That urge to tinker

Jack Layton hopes his motion on curtailing prorogation will help get Canadians interested in politics, and maybe even interested in things like reforming the Senate. Really?

Tinkering with the systems isn’t going to help engagement or voter turnout. It hasn’t helped anywhere else in the world, no matter how many times governments rejig their electoral systems. In fact, oftentimes they just end up making things worse. And messages like these just tell people it’s okay for them to be disengaged because it’s the system’s fault, not theirs. And that’s wrong.

The system can work just fine if people know how to use it. But messages like these, and those put out by groups like Fair Vote Canada, just reinforce this notion that because people forgot how to use the system, it’s the system’s fault. It’s not. If we want the system to work, we need to engage with it the way it was meant to be engaged with. That means party organizing on the grassroots, and people actually joining parties and making their voices heard within the process. It means getting organized to get the candidates they want to see running nominated – and raising hell if the party tries to circumvent it. It means caring enough to be informed about what’s going on, that your civic duties don’t stop at marking your x on the paper at the ballot box. It means being engaged in between elections, so you can actually hold your government to account.

But people are “too busy” to get involved, so they blame the system instead. Blaming the system won’t solve the problems with democracy in this country, and tinkering with the voting system won’t either. It’s time for people to get involved and to actually care about what’s going on. And that’s not the message that Layton is sending.

During Members’ Statements on Friday, Scott Brison rose to speak about the New England Planters conference:

Mr. Speaker, 2010 marks the 250th anniversary of the arrival of the New England Planters in Nova Scotia. In 1760, the first of about 8,000 planters settled in the province. Many planter descendants still live on the original land grants, in some cases still farming the land.
The Planter Studies Centre of Acadia University, which supports and promotes research on the New England Planters, will host the fifth conference on the New England Planters in Wolfville, from June 17 to 20. The conference theme is “the next generation”, and will explore the development of communities, religious and social institutions, family networks, economic activity, politics and warfare and planter relations with other ethnocultural groups subsequent to their arrival in the 1760s.
We look forward to the celebration of the 250th anniversary of the arrival of New England Planters and their contribution to helping build a better Nova Scotia and a better Canada.

 

Rob Oliphant got the second question in Question Period, and he too referenced the Blackburn tequila incident. And while John Baird got up repeatedly to say that Blackburn had apologized for the incident, Oliphant, in his supplemental, pointed out that he had not yet heard the apology in public. And then he dropped this: “If the minister of veterans affairs does respect those dedicated people in uniform, how do we know he respects the men and women who wear Canadian Forces uniforms?” Oliphant, as we know, is the Veterans Affairs critic. A bit of a tenuous link, but nevertheless, enough of one for Question Period. Funnily enough, not 20 minutes later a copy of Blackburn’s “apology” appeared in our Press Gallery inboxes.

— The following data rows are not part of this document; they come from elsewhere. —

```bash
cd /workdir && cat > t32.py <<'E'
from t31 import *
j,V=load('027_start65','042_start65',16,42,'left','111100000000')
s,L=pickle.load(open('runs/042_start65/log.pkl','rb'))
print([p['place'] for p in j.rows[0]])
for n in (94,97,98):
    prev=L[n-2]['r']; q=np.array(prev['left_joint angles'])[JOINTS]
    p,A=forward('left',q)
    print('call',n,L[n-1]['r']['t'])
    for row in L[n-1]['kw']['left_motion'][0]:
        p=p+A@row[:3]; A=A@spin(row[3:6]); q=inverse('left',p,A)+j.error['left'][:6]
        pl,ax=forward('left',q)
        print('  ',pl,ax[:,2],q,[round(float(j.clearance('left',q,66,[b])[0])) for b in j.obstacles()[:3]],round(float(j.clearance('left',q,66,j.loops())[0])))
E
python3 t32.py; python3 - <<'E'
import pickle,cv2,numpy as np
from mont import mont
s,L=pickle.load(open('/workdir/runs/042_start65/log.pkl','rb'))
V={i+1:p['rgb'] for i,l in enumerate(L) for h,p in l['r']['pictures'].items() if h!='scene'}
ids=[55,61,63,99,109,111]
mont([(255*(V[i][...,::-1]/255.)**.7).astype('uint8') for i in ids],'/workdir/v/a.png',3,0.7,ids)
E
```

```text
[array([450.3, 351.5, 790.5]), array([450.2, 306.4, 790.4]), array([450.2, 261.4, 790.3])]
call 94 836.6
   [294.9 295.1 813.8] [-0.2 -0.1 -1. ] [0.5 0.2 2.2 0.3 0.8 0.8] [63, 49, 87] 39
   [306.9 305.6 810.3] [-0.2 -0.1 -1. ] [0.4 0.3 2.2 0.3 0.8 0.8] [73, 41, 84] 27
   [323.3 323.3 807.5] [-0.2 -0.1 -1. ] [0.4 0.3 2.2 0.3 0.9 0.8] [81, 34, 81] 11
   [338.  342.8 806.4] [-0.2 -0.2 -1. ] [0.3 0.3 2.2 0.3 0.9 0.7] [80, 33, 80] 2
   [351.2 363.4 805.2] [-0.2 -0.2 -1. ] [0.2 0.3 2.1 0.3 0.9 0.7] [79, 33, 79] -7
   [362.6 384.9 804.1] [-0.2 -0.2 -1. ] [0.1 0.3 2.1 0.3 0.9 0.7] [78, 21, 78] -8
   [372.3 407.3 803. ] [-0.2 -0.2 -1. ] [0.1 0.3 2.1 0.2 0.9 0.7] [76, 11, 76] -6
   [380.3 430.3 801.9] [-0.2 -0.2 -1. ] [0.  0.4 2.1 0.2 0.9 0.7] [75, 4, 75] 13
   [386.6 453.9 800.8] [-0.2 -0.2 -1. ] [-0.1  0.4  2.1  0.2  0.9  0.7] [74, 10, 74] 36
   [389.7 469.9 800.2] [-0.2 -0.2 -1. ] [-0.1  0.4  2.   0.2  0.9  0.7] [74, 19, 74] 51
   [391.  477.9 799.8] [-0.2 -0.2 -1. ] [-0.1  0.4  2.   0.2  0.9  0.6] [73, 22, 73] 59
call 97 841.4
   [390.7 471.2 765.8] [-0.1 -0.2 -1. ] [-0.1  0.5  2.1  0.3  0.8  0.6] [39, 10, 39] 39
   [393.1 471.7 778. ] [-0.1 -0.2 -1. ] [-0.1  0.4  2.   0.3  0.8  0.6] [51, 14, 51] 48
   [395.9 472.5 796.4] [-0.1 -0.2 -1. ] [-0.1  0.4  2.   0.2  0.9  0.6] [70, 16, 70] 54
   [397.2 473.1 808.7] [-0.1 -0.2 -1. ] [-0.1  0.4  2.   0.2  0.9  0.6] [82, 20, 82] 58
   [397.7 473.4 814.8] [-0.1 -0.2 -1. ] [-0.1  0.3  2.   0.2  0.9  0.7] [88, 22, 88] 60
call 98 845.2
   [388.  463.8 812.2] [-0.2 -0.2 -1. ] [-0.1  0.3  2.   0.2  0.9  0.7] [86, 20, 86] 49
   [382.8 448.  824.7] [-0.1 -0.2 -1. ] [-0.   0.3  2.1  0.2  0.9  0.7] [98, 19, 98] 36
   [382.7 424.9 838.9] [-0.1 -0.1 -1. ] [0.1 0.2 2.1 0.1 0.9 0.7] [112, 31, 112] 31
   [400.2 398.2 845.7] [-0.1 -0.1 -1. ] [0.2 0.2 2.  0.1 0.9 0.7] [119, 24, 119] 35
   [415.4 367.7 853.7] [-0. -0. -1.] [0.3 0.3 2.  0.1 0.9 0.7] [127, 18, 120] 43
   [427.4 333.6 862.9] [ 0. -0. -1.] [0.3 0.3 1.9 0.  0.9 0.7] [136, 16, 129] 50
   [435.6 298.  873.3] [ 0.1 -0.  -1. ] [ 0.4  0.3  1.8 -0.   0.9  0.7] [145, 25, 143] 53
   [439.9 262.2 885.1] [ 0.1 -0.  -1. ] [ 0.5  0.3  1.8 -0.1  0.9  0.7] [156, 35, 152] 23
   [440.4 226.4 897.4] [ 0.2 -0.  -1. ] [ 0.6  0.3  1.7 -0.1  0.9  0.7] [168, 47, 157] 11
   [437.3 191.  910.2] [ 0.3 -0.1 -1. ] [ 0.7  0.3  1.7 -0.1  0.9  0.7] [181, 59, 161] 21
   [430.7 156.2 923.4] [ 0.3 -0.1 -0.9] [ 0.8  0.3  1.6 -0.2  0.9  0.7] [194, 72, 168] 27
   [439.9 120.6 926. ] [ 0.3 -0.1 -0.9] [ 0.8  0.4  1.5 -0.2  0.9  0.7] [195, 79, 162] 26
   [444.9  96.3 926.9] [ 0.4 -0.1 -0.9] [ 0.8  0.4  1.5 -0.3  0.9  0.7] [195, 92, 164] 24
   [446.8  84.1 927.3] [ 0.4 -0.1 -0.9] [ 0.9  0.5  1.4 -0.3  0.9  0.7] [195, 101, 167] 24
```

Elsewhere, the CBC takes a look at the government’s job creation numbers and finds the math a little wanting.

The Foreign Affairs committee’s attempt to look into the Rights and Democracy debacle has hit a snag. The widow of the agency’s former head was asked to testify before the committee – but the Conservatives are filibustering rather than allowing a vote on her attendance. Apparently they don’t want the truth about what’s been going on to get out.

It seems that a panel of experts who know about these things says a security-cleared Parliamentary committee should be able to view those documents, no problem. And look, they do it in Britain and the United States with no problem. So why not here? Indeed – why not? Does it not begin to look more and more like the government has something to hide?

The Bloc now likens themselves to a resistance movement. Charming.

And the Toronto Star’s Susan Delacourt recaps the political reversals of the year to date.

Up today – Liberal Alexandra Mendes is hosting a special “roundtable on the social economy.”